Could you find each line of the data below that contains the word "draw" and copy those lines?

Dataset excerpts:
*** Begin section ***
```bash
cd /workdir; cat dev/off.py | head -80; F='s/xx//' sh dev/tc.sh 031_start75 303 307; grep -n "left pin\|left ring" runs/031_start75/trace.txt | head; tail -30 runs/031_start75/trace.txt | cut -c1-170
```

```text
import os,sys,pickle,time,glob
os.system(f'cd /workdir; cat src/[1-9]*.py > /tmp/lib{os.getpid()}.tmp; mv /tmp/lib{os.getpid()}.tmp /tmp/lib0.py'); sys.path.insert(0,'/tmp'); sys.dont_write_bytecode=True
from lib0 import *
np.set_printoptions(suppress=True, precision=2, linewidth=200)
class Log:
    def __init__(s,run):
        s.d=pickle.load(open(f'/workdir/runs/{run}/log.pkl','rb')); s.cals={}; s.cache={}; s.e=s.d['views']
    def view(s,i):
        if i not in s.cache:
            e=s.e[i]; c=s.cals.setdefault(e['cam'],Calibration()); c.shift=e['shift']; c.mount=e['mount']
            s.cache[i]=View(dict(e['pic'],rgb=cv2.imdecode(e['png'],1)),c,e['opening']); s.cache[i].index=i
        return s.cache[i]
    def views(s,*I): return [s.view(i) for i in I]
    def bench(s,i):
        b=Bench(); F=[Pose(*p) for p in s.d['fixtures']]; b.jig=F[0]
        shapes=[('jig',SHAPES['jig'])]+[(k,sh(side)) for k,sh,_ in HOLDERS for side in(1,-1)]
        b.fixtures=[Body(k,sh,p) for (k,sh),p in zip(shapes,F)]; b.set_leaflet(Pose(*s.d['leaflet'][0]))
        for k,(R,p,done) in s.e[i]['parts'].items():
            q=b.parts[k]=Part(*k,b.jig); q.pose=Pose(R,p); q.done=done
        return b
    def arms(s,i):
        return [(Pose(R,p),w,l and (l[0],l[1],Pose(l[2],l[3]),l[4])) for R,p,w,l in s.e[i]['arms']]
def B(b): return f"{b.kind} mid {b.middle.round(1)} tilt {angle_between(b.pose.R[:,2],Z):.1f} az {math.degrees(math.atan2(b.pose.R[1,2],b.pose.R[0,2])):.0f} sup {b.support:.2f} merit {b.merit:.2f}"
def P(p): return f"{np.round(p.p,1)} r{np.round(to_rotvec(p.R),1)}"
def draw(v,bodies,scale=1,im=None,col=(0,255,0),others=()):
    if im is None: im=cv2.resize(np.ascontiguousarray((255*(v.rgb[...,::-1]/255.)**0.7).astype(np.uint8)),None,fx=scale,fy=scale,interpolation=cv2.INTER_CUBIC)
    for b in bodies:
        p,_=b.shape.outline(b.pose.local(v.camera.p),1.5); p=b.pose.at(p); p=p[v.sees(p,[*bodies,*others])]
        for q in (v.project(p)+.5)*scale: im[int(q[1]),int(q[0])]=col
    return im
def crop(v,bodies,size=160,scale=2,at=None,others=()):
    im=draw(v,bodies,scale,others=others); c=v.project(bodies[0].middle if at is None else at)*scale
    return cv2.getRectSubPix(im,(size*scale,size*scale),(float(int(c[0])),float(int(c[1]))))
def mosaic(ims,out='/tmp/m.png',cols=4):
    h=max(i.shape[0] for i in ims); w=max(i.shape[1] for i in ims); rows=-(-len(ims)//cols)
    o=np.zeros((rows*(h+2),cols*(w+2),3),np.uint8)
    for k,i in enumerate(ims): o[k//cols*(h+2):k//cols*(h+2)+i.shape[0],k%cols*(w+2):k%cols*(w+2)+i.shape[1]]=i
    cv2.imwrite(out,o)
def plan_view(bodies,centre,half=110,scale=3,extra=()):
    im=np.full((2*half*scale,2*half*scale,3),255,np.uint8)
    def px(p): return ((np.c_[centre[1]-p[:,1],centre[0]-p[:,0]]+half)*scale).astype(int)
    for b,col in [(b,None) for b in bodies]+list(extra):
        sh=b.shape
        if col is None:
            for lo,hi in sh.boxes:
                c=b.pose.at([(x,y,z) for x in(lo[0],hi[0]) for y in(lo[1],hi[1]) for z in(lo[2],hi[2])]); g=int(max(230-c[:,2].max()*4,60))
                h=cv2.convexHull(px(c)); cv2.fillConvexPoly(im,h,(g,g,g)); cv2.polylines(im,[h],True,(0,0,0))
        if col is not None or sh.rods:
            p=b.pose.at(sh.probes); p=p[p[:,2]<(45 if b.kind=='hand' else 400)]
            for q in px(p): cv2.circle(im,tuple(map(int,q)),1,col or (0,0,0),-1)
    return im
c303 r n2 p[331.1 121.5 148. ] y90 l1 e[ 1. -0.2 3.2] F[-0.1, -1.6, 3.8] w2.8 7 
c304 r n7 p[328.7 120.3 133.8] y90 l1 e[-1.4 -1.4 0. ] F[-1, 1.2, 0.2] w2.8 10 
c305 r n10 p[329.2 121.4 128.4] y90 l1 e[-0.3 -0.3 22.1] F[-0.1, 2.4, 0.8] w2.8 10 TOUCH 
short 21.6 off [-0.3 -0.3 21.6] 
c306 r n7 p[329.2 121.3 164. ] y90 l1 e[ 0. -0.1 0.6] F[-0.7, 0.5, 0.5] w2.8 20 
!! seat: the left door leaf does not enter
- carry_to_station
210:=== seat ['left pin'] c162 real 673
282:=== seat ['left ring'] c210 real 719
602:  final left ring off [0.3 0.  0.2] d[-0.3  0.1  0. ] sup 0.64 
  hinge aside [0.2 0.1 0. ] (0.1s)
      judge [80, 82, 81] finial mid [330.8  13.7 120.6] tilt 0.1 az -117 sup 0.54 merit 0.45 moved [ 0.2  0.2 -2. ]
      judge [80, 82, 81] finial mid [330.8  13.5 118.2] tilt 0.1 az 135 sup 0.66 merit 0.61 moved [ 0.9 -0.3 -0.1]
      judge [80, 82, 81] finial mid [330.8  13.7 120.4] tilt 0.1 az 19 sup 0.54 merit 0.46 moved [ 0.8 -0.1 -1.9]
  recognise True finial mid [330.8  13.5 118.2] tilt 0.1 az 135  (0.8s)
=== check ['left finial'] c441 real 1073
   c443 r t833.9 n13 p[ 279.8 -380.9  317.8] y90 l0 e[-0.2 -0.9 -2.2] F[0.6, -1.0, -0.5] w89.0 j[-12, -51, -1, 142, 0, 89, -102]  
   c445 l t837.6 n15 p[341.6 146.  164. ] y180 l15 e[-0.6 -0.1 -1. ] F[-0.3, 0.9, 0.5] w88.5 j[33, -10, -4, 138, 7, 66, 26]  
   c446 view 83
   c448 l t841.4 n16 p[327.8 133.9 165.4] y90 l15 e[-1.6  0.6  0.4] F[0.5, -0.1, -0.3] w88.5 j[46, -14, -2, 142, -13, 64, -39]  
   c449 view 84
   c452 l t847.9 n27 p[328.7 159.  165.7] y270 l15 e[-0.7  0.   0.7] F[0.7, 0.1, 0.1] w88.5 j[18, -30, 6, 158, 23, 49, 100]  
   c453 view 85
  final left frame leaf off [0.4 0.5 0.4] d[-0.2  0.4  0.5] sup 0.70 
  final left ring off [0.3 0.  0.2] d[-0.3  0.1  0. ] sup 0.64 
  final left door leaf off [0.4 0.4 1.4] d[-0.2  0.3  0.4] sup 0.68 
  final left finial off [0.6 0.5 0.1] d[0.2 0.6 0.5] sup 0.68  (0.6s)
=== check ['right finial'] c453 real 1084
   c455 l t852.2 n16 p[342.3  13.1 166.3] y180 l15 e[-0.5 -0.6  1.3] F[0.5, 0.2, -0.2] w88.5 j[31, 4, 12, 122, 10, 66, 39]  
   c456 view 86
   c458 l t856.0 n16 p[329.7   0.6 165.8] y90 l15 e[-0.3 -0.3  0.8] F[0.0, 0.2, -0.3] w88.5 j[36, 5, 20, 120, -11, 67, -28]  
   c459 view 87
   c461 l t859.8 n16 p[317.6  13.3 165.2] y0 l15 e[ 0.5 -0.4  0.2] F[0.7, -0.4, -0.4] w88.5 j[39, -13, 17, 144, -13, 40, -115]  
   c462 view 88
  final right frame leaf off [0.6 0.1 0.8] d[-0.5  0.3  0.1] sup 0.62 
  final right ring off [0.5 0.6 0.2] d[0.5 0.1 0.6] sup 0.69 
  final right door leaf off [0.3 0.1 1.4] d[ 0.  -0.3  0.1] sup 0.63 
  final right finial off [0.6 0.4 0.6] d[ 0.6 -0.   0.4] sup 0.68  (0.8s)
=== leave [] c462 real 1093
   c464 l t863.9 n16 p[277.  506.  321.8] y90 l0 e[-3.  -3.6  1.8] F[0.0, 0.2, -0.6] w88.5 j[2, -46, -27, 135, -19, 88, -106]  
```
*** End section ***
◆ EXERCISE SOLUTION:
def draw(v,bodies,scale=1,im=None,col=(0,255,0),others=()):
    im=draw(v,bodies,scale,others=others); c=v.project(bodies[0].middle if at is None else at)*scale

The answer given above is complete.